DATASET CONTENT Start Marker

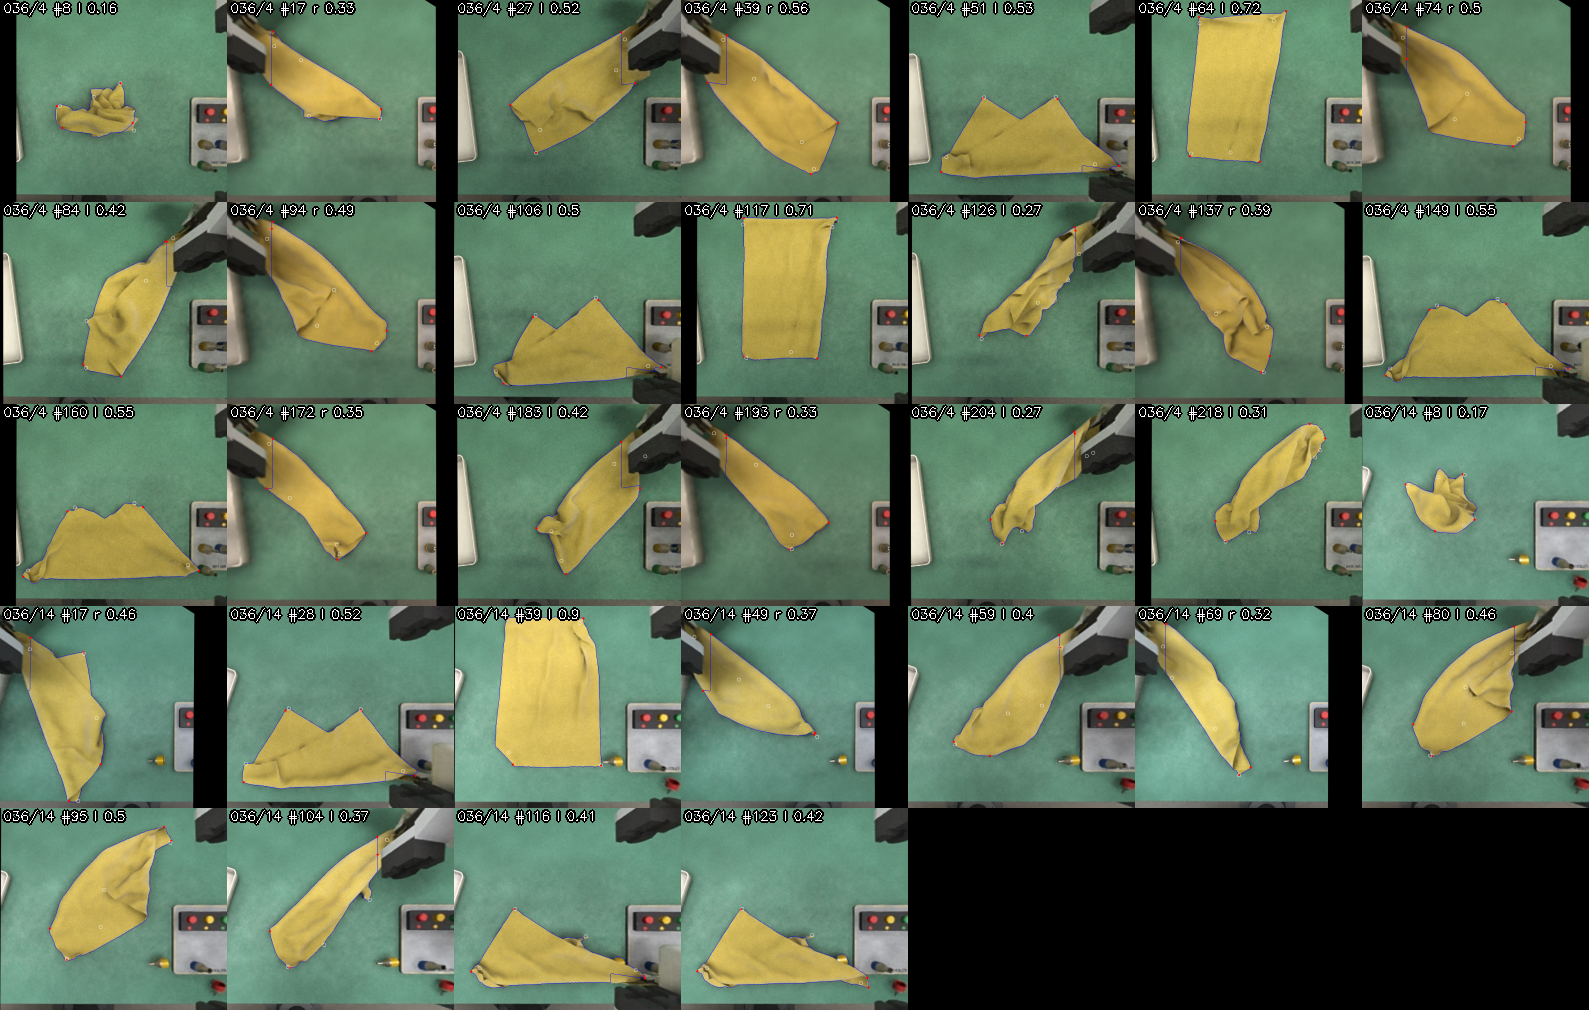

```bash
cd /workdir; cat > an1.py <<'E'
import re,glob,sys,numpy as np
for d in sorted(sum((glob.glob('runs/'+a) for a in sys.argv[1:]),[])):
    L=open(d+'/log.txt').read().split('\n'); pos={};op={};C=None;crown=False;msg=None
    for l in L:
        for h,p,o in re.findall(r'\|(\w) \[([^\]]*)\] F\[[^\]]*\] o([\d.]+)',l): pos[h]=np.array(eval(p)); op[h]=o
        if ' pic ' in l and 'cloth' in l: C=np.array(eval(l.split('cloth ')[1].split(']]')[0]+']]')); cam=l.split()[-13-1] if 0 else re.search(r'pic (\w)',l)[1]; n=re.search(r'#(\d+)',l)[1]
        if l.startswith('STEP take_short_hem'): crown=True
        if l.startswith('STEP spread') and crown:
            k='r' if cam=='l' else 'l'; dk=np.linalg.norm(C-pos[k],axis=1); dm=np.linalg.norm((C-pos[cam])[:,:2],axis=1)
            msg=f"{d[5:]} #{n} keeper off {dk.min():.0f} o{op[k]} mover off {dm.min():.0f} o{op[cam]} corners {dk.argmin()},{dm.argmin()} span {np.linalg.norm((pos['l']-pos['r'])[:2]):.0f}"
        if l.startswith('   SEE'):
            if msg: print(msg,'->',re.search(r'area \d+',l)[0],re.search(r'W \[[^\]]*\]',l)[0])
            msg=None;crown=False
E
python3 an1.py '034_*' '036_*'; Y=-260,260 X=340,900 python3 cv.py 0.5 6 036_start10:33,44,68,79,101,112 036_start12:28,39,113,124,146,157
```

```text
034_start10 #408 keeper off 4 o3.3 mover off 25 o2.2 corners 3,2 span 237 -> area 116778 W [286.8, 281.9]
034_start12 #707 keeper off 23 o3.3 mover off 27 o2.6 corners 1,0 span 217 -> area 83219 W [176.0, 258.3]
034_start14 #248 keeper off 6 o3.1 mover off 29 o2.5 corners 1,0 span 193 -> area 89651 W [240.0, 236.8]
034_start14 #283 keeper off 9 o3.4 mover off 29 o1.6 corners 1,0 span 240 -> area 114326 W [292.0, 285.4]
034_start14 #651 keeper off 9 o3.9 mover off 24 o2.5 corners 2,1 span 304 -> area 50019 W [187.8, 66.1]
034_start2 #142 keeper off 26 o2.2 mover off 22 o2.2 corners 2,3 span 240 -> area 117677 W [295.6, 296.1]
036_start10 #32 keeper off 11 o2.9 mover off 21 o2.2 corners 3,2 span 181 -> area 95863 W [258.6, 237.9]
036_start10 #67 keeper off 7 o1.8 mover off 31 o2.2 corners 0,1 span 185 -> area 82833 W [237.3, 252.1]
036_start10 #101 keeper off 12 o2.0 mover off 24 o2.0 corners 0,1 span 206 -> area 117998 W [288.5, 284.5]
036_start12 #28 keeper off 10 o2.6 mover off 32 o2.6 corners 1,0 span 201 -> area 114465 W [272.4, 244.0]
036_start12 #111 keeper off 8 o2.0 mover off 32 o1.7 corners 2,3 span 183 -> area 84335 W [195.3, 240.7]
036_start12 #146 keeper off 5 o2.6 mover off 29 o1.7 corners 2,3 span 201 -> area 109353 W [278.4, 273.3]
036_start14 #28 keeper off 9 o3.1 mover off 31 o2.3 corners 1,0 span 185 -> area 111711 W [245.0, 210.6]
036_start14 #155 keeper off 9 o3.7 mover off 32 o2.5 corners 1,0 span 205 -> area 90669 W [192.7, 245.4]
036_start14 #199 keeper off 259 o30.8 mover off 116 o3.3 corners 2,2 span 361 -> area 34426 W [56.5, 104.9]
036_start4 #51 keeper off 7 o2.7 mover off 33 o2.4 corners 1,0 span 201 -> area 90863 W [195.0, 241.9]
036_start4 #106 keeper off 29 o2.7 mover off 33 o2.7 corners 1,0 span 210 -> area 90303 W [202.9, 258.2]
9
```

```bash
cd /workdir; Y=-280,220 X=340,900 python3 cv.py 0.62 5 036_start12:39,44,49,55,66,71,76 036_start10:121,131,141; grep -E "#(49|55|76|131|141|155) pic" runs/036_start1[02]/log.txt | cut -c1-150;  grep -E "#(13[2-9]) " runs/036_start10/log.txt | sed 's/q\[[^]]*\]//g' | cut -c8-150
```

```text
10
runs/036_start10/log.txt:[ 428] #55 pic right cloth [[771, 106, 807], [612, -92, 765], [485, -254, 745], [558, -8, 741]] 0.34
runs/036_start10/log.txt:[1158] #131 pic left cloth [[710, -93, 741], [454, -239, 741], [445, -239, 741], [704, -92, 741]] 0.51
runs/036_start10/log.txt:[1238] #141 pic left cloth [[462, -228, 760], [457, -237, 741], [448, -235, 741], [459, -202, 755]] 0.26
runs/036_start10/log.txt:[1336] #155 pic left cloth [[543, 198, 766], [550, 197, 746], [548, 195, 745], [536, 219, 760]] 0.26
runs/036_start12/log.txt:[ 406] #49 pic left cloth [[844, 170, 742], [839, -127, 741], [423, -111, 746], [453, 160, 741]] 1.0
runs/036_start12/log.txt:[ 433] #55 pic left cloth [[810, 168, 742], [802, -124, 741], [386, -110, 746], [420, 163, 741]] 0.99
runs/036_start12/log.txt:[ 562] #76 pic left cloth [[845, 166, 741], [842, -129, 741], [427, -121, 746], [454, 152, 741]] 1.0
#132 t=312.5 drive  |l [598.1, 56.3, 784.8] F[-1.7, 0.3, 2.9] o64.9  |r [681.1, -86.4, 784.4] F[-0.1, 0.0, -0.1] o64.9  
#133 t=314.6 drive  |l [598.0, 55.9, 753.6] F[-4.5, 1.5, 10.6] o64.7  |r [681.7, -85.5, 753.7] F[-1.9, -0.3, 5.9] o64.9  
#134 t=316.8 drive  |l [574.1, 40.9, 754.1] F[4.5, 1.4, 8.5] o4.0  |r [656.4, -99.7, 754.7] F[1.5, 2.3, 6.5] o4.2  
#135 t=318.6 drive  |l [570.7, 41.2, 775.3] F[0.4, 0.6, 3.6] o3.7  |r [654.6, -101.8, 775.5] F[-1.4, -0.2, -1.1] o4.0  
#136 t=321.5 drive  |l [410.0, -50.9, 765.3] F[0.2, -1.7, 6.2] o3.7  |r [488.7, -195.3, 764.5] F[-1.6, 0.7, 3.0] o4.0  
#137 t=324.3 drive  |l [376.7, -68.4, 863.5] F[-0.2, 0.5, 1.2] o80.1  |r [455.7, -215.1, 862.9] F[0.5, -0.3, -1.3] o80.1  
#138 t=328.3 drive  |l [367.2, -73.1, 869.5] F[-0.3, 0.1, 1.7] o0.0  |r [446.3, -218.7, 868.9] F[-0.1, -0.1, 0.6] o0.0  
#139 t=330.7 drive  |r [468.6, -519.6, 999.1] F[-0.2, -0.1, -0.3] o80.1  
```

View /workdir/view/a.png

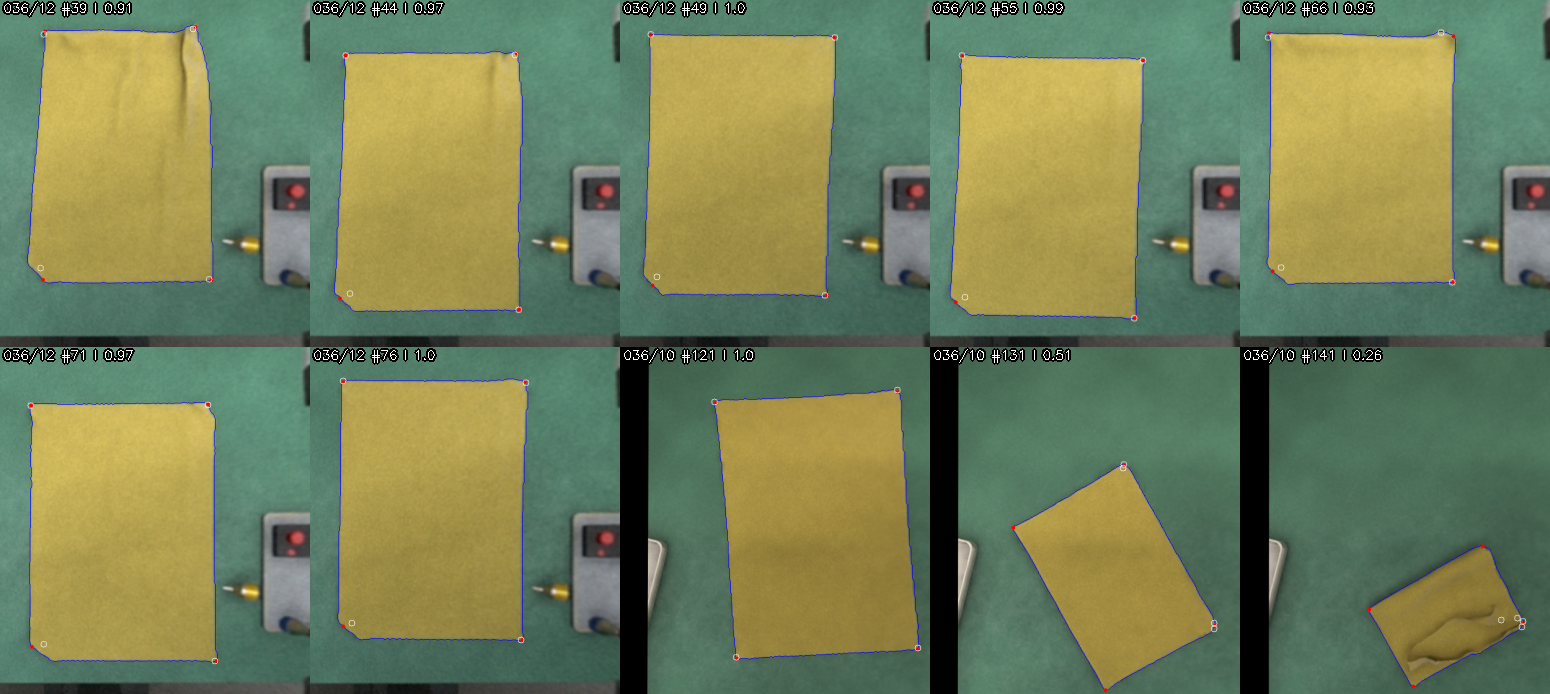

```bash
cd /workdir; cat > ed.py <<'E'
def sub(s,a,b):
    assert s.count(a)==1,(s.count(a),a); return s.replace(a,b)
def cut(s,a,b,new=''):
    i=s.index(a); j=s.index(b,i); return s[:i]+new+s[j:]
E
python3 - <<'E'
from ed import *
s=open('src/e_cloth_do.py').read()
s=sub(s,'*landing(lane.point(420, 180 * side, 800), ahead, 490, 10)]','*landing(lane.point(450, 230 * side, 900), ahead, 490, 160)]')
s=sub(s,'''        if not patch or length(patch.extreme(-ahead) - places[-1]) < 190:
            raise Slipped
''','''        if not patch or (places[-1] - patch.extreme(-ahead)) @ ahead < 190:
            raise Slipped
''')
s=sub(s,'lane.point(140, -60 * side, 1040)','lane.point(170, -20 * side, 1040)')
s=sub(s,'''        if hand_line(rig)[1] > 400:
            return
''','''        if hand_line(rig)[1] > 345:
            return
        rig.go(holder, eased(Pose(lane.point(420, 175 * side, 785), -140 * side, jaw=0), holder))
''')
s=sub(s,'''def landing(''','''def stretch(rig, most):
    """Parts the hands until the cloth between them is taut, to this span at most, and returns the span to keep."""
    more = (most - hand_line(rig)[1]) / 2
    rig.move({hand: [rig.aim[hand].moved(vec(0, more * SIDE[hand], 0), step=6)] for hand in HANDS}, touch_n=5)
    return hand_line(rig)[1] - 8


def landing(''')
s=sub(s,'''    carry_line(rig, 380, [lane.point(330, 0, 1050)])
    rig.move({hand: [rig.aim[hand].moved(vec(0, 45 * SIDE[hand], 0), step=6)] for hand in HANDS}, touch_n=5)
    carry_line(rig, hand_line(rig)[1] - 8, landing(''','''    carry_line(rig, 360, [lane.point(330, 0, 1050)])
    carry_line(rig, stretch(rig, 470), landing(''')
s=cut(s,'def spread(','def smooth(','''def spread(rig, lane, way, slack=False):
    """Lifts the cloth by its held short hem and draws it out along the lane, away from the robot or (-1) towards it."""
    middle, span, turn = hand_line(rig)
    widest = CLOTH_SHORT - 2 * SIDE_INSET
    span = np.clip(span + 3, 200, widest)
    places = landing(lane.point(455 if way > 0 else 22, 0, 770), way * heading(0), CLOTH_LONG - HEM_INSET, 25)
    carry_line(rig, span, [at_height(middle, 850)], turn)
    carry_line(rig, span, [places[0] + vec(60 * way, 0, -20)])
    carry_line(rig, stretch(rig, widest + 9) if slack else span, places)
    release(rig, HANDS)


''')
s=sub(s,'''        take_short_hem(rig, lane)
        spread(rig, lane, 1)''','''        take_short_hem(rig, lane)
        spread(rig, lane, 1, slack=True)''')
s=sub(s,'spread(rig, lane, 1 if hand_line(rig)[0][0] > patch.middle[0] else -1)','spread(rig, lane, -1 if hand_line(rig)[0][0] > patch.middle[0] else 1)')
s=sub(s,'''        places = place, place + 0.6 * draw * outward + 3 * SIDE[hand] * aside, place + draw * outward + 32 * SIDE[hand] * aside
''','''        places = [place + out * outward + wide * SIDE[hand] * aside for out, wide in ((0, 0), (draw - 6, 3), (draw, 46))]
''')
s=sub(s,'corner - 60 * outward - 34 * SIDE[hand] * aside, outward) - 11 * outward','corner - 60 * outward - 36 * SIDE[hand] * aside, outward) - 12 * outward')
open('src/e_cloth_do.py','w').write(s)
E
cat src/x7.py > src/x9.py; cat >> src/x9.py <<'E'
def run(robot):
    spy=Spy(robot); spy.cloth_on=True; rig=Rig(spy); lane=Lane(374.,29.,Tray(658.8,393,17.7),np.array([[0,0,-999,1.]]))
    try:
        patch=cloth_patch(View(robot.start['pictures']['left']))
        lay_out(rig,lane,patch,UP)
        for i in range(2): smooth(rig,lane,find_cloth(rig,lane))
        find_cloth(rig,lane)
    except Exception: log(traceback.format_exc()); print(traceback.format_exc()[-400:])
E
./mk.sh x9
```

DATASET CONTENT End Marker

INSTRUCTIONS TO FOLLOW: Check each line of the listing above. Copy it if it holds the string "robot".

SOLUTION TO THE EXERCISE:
    """Lifts the cloth by its held short hem and draws it out along the lane, away from the robot or (-1) towards it."""
def run(robot):
    spy=Spy(robot); spy.cloth_on=True; rig=Rig(spy); lane=Lane(374.,29.,Tray(658.8,393,17.7),np.array([[0,0,-999,1.]]))
        patch=cloth_patch(View(robot.start['pictures']['left']))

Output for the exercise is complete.